Both as a researcher and as a father of a student who goes to secondary school, I find it remarkable how certain people apparently know when infections of students in schools that this happened at school. Of the approximately 15 infections that my daughter was aware of (or that concerned her), at least 10 were clear that they had not taken place at school! Pupils meet each other (and young people from other schools) not only at school! But also in other places, where conditions can be worse than at school.

Perhaps that is the reason that the study on the approach in Staphorst did not materialize or is not forthcoming.

But it only got really spicy that shortly after the minister’s announcement, news came about a Dutch study that was placed as a preprint in The Lancet. It concerned the research at 18 secondary schools between October 2020 and June 2021. If you read the summary that Maarten Keulemans wrote for de Volkskrant, you can see (once again) how eager he is to draw certain conclusions, while the study is more cautious in that regard, plus a still very big problem. This is what it says above his article:

The coronavirus does not spread so much through the air in secondary schools, but mainly through close, direct contact between students. A search of dozens of classrooms found exactly zero floating virus particles in the air, while there were many infections.

I looked at that study and immediately noticed the problems surrounding the measurement of the CO2 level. It was done twice during the study period in three classrooms per school. The CO2 value had only slightly exceeded the important limit of 800 PPM. Now I have given a CO2 meter in my daughter’s backpack to primary school a number of times and I noticed that the values ​​regularly shot far above 1000 PPM (sometimes even above 1500). Especially at the end of a class, when the teacher hadn’t opened the windows.

That is also what the clinical epidemiologist Deepti Gurdasani notes on the basis of that study and she has much more to criticize about that study, which she calls substandard. Her comments are in a series of tweets. This is the PDF with these tweets in it.
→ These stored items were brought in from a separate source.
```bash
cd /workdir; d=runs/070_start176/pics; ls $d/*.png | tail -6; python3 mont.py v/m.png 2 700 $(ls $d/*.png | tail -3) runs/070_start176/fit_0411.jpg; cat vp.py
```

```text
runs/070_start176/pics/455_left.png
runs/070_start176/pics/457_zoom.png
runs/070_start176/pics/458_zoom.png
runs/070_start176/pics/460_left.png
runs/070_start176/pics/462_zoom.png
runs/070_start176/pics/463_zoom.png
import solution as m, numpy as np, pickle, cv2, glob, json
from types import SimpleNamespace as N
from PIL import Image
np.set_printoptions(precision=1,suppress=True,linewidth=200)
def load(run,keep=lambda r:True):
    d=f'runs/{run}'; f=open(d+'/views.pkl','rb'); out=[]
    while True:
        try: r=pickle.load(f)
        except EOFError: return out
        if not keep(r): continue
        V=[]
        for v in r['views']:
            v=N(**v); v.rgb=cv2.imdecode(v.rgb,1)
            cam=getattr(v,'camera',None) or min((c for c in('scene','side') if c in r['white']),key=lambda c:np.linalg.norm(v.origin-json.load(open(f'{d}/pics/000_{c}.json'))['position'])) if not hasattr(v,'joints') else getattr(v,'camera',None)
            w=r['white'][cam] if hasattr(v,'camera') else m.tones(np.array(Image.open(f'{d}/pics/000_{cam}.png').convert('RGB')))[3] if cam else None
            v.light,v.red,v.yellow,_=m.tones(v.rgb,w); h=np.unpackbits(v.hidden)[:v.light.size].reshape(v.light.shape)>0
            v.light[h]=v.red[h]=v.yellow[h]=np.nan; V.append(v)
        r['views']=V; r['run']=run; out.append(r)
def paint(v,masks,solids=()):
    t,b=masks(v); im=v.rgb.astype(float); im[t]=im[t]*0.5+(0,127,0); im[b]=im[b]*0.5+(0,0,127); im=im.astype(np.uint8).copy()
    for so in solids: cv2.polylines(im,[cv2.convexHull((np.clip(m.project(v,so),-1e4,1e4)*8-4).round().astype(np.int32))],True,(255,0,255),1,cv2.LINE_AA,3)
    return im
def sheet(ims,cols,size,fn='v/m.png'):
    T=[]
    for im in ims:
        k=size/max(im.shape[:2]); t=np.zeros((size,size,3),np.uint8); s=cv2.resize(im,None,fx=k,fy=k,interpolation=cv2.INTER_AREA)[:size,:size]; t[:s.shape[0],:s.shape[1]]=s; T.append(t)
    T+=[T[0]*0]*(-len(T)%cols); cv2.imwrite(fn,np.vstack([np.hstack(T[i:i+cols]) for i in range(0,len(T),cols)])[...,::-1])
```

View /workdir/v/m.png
Here are some of her criticisms:

  • The CO2 level in the classrooms was only slightly above 800 and shows that for some reason (perhaps because the study was in progress) the ventilation in those schools was in good order. The researchers also mention this as an important limitation, but you will not find this in the publicity about the study.
  • Where the values ​​were above 800 PPM, a relationship can be seen between that high value and the increase in infections. But because the numbers are small, this is not significant.
  • There have been few measurements of the CO2 values ​​per school/classroom.
  • An important part of the study concerned the period when the classes were occupied with half or fewer students.

I state her closing remarks in full below. And that includes exactly my criticism of the study:

“We know that airborne dispersal is common in schools and other environments because we have *many* studies of superspreading in different scenarios – crowded indoor environments showing long-range outbreaks and rapidly expanding outbreaks in high-volume schools.
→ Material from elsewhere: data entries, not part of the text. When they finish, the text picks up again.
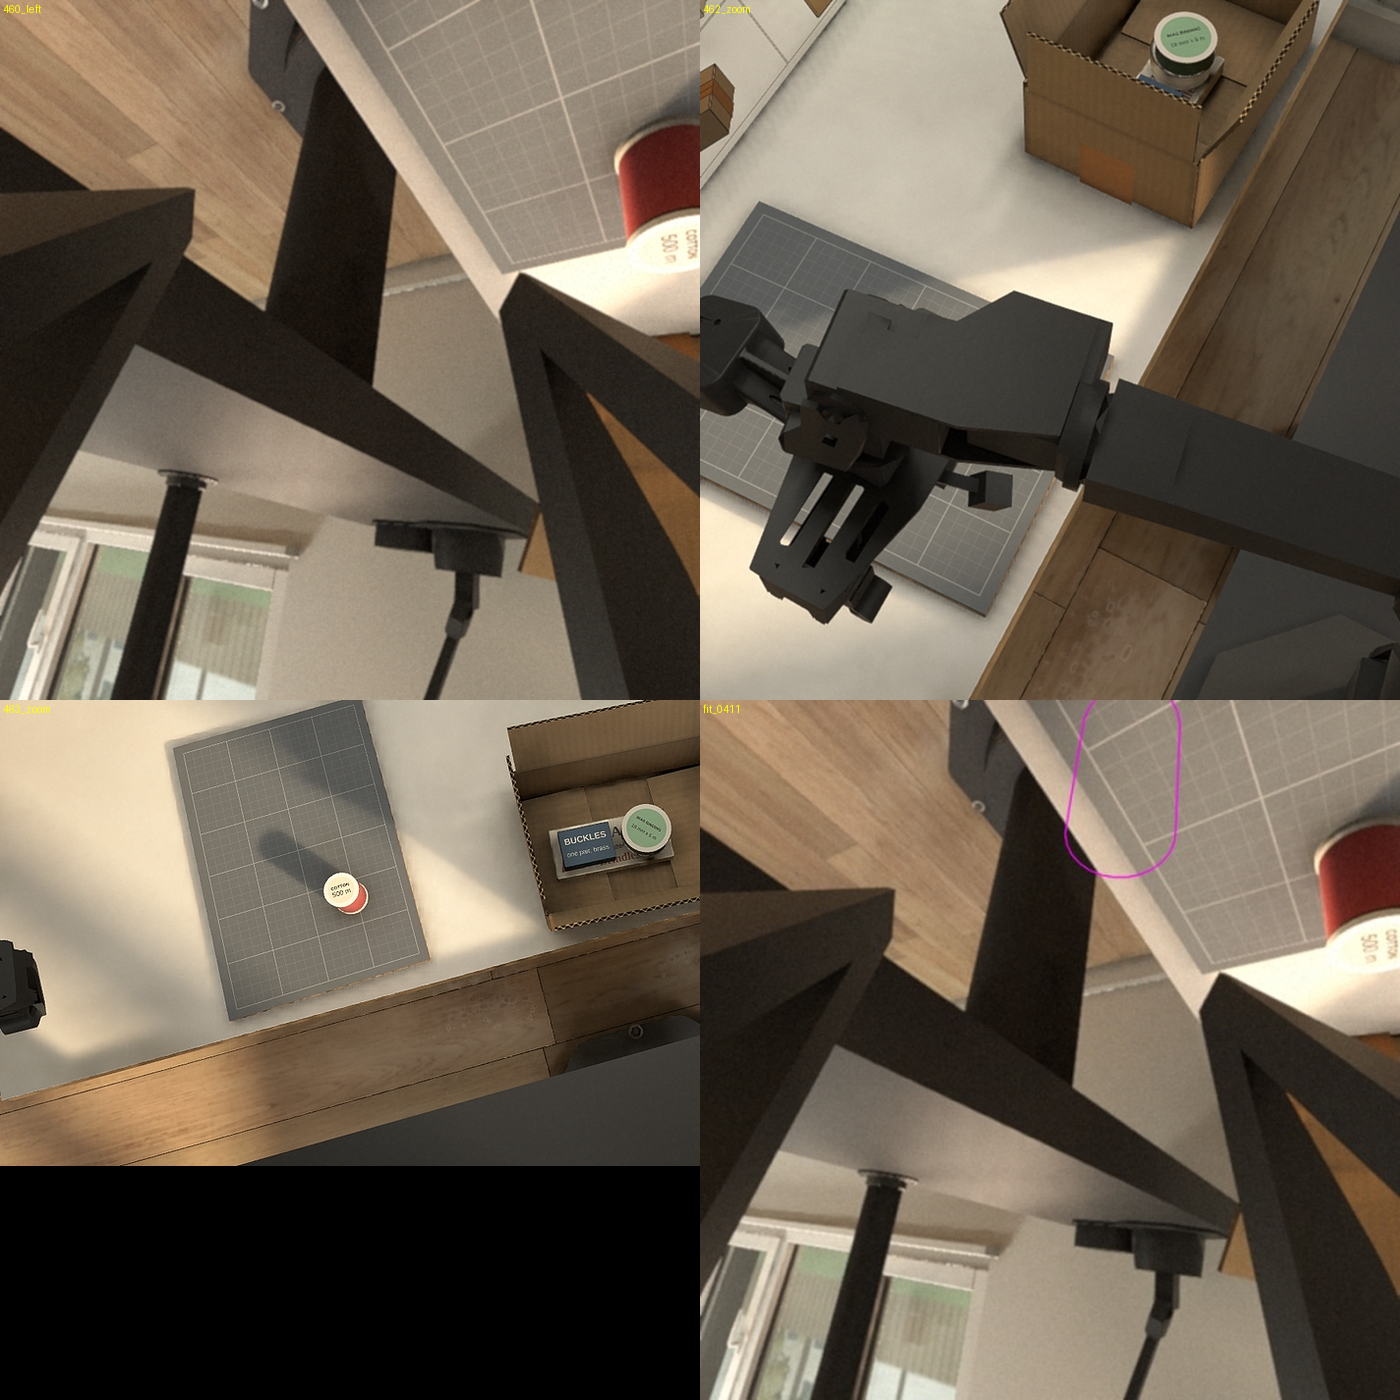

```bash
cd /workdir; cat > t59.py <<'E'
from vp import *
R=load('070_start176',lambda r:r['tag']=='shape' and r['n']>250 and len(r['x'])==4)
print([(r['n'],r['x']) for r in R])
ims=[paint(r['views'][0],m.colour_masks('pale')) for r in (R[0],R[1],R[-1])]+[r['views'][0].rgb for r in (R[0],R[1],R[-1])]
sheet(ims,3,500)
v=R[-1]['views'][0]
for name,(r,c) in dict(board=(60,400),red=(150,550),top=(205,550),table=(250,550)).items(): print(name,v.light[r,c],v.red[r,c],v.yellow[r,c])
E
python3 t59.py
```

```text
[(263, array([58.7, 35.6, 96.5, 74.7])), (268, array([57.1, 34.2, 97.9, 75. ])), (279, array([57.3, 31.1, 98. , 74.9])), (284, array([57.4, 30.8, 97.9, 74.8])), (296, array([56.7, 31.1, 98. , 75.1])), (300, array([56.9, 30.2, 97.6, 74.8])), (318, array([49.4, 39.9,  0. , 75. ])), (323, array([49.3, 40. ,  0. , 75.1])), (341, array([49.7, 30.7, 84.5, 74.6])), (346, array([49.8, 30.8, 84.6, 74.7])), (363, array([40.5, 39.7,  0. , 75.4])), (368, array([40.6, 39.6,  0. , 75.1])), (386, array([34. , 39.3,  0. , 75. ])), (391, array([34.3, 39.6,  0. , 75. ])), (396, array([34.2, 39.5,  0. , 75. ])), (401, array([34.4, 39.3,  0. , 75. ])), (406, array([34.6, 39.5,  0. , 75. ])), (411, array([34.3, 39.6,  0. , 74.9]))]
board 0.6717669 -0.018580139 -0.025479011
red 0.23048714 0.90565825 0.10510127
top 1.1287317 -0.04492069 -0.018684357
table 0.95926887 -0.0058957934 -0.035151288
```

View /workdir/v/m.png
So you can look directly at the epidemiological evidence that clearly points to airborne transmission. Contrary to what that study says, this is not up for debate. And the epidemiological evidence trumps the inability to find the virus in the air, which is already hard to detect!

So we can’t roll back everything we’ve learned about airborne transmission over the past 2.5 years based on this!!!! Unfortunately, this study shows us nothing, except that substandard research should not be over-interpreted…
Again, many of us would spend a lot less time “debunking” these claims if “experts” didn’t make them — based on poor research. At the very least, read the study before making any claims!
And against the “I’m just sharing it without making any claims” as you cite the study on “close contact” as the primary mode of transmission – u are fully complicit in providing misleading information – because you cannot actually deduce this from the study!